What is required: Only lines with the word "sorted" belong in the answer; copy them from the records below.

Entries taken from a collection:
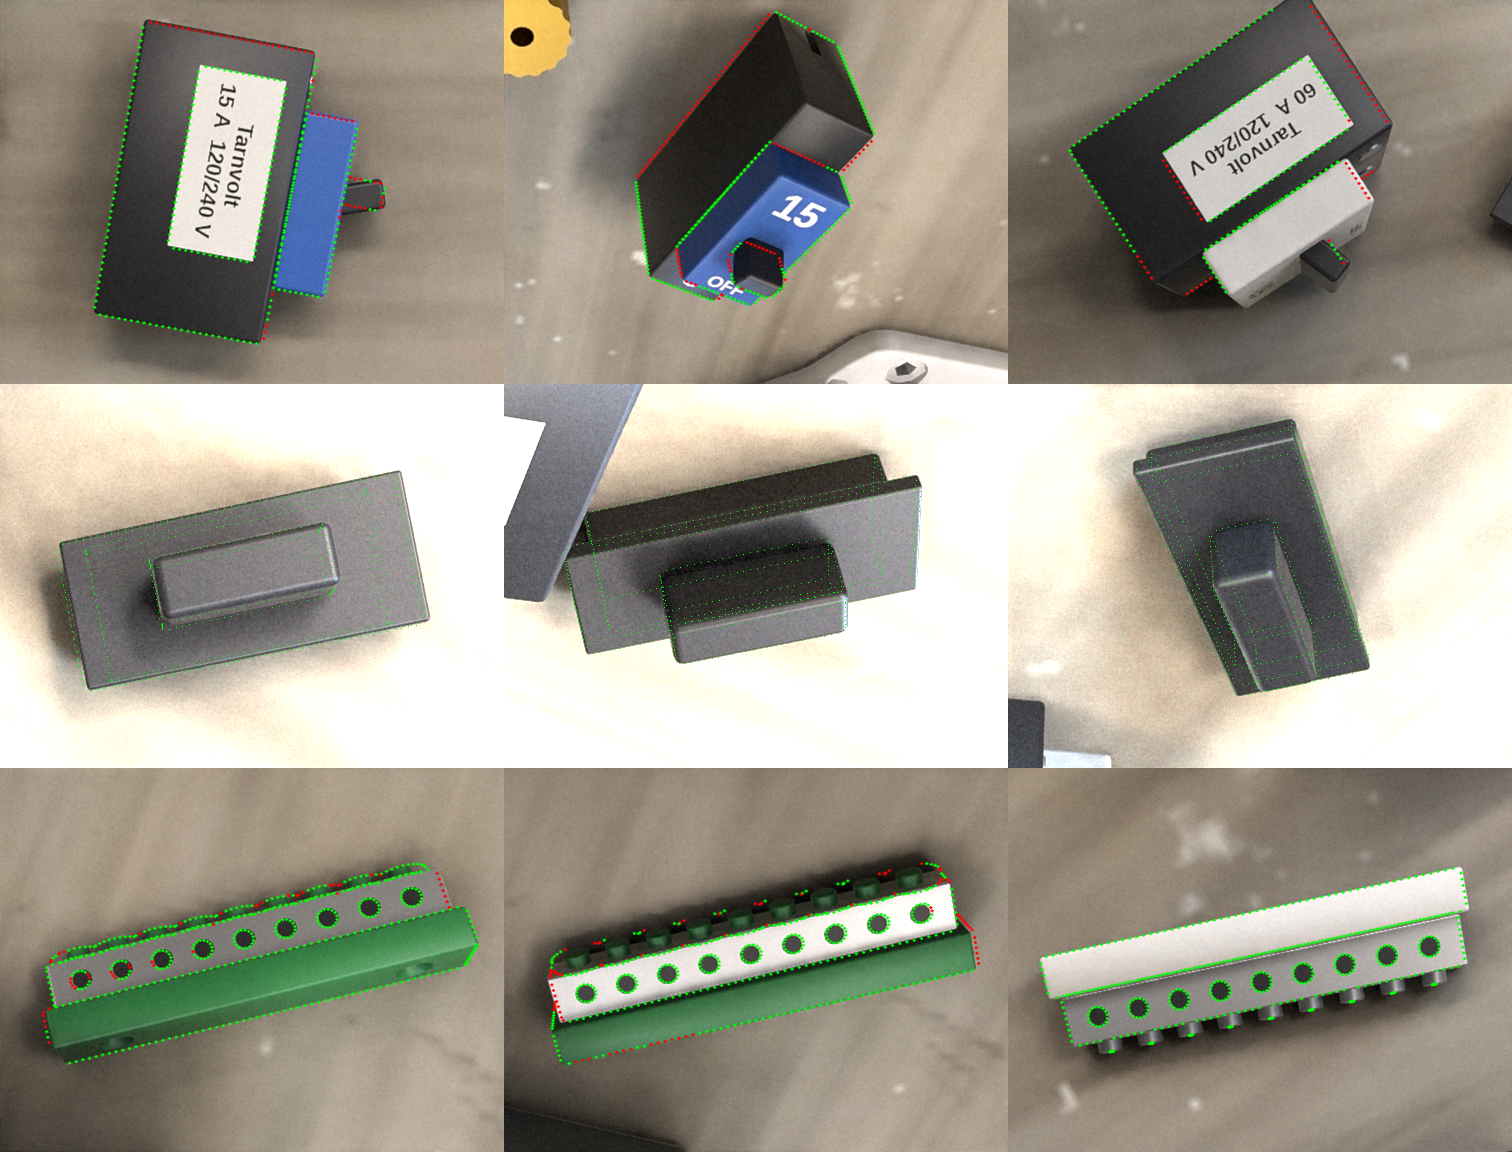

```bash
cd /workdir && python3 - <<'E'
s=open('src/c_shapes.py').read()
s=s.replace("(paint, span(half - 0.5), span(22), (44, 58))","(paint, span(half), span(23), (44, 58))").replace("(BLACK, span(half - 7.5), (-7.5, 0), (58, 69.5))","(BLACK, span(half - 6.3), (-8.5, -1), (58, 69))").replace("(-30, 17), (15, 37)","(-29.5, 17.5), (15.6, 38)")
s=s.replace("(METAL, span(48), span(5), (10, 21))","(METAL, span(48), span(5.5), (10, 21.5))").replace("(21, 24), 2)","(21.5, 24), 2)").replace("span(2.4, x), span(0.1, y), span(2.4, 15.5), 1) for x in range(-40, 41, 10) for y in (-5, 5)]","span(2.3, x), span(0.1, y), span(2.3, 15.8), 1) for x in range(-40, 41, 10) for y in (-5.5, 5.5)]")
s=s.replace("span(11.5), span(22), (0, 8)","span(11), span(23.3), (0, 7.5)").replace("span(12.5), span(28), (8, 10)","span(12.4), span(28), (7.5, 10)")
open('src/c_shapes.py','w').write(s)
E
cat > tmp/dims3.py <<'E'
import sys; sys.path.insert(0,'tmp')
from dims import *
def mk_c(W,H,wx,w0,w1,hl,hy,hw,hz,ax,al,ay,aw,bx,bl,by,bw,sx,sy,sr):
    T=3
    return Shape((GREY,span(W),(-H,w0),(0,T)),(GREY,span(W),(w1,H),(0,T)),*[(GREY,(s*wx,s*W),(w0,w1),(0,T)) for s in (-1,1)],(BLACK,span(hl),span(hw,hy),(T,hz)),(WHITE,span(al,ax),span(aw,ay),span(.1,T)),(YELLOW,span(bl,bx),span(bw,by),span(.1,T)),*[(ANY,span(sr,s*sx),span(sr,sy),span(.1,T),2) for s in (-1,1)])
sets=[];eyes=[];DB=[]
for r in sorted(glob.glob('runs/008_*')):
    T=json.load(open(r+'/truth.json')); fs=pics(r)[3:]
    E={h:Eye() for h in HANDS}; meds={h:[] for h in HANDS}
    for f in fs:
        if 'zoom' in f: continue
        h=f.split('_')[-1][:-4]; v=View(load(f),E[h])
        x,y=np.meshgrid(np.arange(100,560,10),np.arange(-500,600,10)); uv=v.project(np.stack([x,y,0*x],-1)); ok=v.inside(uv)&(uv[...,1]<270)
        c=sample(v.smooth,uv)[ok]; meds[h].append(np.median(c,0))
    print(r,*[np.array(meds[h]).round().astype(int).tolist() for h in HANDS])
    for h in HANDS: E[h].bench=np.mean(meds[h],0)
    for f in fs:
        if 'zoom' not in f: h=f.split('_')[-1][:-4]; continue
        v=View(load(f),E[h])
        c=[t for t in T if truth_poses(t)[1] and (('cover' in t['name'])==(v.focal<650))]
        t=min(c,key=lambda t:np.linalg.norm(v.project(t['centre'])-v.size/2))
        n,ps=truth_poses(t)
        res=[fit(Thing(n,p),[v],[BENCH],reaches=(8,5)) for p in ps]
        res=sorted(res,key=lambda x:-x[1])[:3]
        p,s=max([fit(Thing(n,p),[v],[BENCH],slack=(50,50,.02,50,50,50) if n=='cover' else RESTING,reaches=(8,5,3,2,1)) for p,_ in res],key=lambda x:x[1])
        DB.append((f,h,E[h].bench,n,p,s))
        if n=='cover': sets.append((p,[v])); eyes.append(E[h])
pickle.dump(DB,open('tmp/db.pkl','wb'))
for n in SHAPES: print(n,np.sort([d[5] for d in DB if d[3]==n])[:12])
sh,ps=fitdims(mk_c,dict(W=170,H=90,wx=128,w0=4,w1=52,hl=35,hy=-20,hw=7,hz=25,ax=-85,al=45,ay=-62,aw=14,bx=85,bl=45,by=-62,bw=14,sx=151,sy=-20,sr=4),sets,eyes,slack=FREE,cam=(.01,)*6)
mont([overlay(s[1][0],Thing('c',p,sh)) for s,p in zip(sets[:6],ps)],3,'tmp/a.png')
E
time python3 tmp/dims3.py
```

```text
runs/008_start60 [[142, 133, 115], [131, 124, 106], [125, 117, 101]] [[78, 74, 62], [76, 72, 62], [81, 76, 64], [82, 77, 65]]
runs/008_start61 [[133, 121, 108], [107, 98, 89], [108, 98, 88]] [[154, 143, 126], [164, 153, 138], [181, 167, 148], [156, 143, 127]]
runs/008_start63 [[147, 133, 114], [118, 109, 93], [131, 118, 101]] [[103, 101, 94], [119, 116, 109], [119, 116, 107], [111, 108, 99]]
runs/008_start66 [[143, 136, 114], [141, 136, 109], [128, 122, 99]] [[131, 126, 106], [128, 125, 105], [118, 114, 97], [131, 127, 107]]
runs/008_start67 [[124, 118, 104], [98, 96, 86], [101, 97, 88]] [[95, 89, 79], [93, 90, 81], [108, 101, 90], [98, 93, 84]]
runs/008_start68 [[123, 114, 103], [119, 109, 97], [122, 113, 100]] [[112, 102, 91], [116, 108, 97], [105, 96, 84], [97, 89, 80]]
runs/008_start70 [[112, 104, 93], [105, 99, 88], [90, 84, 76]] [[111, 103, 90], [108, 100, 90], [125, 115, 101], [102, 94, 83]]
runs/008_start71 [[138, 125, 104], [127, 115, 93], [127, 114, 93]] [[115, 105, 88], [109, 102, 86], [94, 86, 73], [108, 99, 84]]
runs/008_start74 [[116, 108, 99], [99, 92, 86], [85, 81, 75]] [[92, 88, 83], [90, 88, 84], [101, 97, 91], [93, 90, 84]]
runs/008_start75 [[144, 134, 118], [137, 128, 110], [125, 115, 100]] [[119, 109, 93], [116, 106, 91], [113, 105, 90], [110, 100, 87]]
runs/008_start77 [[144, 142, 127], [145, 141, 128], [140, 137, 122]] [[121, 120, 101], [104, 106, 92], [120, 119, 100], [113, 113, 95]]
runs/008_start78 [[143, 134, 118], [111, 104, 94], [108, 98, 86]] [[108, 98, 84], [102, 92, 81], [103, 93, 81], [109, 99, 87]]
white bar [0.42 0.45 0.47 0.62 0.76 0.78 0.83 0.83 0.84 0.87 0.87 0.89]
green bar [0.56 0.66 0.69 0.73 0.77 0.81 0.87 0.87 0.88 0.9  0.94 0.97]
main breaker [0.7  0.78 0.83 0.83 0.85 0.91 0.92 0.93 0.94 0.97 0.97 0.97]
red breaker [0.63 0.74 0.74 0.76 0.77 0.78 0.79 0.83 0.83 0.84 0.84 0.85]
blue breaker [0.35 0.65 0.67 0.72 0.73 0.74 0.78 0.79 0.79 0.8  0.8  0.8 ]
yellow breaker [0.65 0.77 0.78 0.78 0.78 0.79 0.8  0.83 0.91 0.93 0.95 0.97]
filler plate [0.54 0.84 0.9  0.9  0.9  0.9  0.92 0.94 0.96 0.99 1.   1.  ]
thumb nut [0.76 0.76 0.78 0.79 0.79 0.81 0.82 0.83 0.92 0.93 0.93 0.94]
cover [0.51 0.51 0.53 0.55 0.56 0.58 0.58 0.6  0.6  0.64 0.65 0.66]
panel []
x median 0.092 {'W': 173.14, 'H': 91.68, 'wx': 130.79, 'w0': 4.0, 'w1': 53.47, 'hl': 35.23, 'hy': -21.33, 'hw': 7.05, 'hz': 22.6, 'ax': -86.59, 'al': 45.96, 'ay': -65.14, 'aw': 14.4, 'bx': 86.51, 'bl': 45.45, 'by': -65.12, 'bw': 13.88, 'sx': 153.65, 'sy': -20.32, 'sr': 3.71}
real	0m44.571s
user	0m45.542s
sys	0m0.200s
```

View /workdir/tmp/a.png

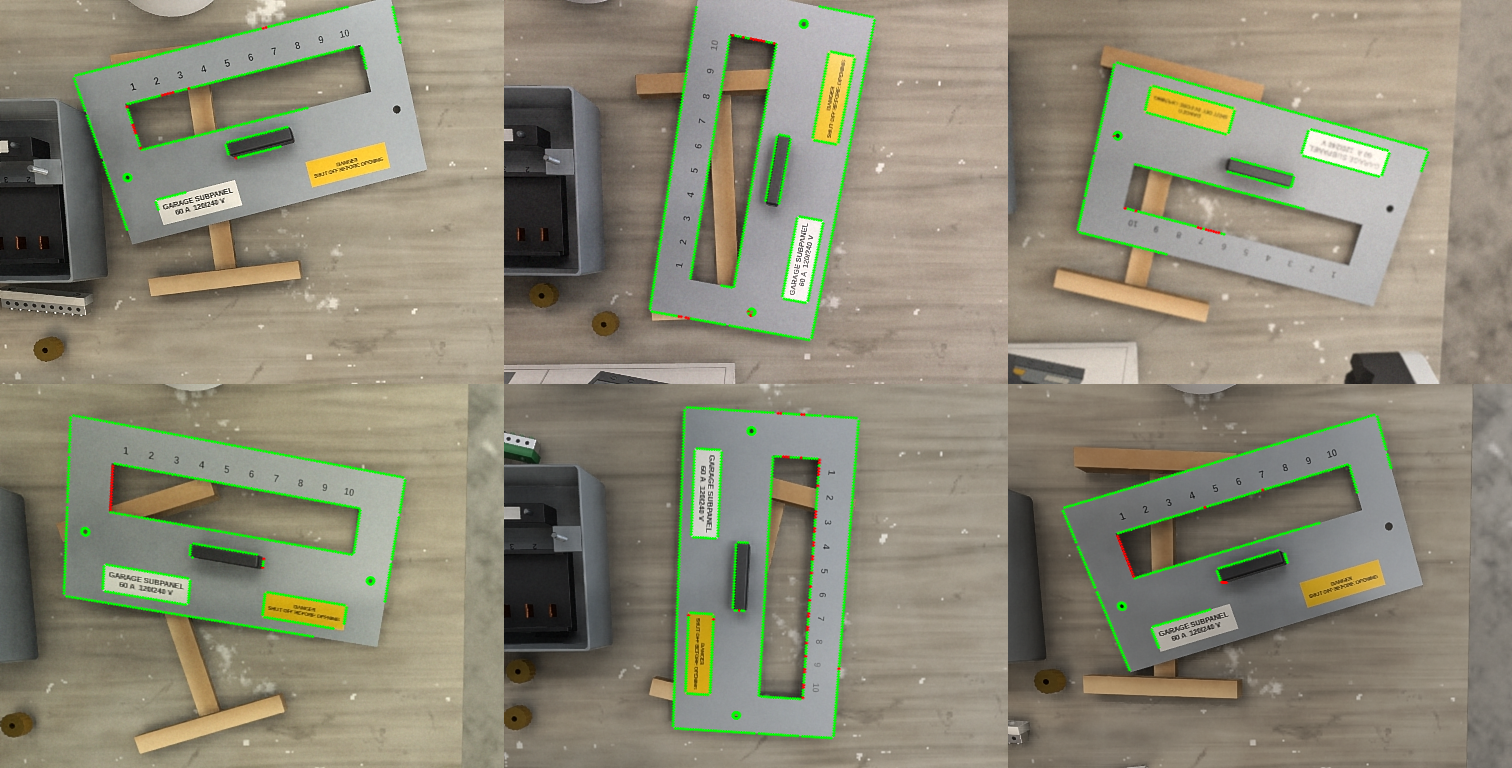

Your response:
for r in sorted(glob.glob('runs/008_*')):
        res=sorted(res,key=lambda x:-x[1])[:3]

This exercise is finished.